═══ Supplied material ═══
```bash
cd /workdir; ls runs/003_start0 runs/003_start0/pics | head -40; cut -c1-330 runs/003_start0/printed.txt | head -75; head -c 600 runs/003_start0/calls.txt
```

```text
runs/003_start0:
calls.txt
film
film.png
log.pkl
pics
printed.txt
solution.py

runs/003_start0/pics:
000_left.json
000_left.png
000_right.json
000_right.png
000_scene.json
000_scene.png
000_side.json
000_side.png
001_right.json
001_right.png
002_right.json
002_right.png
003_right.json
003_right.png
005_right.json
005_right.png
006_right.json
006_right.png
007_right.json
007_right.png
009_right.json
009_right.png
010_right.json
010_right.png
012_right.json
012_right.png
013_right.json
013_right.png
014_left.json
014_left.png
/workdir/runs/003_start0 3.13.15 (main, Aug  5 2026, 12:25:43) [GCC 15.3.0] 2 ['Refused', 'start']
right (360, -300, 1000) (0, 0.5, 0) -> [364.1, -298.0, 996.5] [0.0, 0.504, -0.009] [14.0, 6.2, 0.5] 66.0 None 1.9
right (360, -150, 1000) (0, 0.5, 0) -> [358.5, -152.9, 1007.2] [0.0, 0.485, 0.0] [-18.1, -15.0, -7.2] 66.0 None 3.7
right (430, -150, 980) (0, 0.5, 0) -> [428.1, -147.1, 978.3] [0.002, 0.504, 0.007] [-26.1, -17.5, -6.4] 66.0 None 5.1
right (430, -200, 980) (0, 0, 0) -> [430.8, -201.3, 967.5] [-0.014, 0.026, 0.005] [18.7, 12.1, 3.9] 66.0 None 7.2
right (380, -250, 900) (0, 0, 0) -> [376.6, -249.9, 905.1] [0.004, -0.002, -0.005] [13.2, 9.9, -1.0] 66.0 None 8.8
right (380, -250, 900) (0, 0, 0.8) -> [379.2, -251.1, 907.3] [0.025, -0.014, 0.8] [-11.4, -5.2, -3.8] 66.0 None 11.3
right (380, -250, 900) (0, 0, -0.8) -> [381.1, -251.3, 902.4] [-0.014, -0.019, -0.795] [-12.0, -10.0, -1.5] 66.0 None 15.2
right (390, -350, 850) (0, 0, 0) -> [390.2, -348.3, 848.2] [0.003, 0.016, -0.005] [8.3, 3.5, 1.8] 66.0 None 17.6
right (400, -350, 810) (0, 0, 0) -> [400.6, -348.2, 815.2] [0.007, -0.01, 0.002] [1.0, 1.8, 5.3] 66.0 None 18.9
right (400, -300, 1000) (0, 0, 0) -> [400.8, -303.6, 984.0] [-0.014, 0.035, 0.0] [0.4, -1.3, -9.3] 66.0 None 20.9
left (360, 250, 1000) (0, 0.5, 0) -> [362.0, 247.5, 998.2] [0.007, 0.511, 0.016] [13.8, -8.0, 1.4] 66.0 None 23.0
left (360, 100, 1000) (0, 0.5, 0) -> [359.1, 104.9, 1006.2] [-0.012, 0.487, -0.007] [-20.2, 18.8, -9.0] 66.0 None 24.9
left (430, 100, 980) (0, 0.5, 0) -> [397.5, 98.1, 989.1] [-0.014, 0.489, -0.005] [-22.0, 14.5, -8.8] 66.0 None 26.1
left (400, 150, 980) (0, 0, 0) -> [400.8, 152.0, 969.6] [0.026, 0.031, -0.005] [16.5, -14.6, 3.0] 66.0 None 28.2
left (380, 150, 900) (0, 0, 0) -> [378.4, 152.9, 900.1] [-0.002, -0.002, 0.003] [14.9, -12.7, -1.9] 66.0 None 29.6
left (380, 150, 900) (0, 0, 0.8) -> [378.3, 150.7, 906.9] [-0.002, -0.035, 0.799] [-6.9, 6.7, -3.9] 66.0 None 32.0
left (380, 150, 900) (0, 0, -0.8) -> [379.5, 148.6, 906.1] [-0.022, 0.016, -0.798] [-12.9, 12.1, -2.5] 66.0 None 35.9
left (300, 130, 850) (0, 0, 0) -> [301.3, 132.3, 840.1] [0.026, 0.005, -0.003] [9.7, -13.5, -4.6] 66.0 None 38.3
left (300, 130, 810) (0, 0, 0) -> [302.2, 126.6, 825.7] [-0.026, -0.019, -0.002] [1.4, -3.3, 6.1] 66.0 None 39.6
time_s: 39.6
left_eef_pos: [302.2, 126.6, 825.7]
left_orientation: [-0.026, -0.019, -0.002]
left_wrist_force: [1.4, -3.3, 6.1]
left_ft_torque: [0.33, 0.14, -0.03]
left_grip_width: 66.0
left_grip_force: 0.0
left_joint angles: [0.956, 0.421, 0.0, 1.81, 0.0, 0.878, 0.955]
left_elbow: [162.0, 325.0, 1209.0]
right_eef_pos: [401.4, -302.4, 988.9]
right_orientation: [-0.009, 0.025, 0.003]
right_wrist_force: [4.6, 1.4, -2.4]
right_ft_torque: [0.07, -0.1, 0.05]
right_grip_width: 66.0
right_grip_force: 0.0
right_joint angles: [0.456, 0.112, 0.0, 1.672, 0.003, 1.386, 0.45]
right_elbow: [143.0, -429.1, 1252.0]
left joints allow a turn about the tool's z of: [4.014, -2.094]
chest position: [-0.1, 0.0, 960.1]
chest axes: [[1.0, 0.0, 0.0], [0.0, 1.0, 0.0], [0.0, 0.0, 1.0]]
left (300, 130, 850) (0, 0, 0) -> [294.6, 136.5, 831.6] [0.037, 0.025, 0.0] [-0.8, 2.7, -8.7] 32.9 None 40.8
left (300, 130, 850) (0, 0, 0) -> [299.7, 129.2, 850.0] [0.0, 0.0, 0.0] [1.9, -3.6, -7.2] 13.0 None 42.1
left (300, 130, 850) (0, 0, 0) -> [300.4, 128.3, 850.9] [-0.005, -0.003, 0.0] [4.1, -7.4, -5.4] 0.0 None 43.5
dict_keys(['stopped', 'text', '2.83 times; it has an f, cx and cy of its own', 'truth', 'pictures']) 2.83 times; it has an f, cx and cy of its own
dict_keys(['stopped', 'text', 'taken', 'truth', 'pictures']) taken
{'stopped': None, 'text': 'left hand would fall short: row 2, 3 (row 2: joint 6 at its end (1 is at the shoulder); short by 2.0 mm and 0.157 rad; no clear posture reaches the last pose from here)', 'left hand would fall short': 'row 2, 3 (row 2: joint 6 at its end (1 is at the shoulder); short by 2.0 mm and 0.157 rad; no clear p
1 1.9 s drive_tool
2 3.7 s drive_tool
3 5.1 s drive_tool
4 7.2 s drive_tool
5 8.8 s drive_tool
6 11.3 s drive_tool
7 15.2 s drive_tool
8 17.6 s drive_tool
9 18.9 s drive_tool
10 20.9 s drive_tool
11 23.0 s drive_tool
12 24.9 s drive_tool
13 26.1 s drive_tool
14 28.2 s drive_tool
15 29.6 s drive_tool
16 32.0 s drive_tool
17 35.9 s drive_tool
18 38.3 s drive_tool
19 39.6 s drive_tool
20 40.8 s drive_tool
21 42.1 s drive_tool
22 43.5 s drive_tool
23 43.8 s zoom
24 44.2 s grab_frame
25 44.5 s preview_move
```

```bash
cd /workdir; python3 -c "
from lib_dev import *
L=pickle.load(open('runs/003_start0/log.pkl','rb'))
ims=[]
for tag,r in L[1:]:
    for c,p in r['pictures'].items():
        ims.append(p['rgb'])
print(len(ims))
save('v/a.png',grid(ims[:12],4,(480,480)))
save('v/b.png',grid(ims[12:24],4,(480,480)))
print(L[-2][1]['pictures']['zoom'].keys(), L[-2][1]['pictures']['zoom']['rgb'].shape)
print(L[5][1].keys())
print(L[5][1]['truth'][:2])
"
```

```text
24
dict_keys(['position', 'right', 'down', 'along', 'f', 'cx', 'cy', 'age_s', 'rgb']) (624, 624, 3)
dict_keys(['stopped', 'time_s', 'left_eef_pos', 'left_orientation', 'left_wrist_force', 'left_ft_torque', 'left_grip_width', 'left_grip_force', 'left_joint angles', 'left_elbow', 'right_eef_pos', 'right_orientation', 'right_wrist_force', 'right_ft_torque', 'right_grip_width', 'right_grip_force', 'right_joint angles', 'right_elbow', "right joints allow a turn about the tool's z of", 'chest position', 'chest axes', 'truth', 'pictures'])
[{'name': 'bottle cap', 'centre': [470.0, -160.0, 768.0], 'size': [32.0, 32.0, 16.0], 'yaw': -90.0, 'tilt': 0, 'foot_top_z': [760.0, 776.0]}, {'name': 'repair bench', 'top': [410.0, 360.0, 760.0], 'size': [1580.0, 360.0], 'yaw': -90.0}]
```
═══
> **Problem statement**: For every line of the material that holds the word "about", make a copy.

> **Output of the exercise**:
left joints allow a turn about the tool's z of: [4.014, -2.094]
dict_keys(['stopped', 'time_s', 'left_eef_pos', 'left_orientation', 'left_wrist_force', 'left_ft_torque', 'left_grip_width', 'left_grip_force', 'left_joint angles', 'left_elbow', 'right_eef_pos', 'right_orientation', 'right_wrist_force', 'right_ft_torque', 'right_grip_width', 'right_grip_force', 'right_joint angles', 'right_elbow', "right joints allow a turn about the tool's z of", 'chest position', 'chest axes', 'truth', 'pictures'])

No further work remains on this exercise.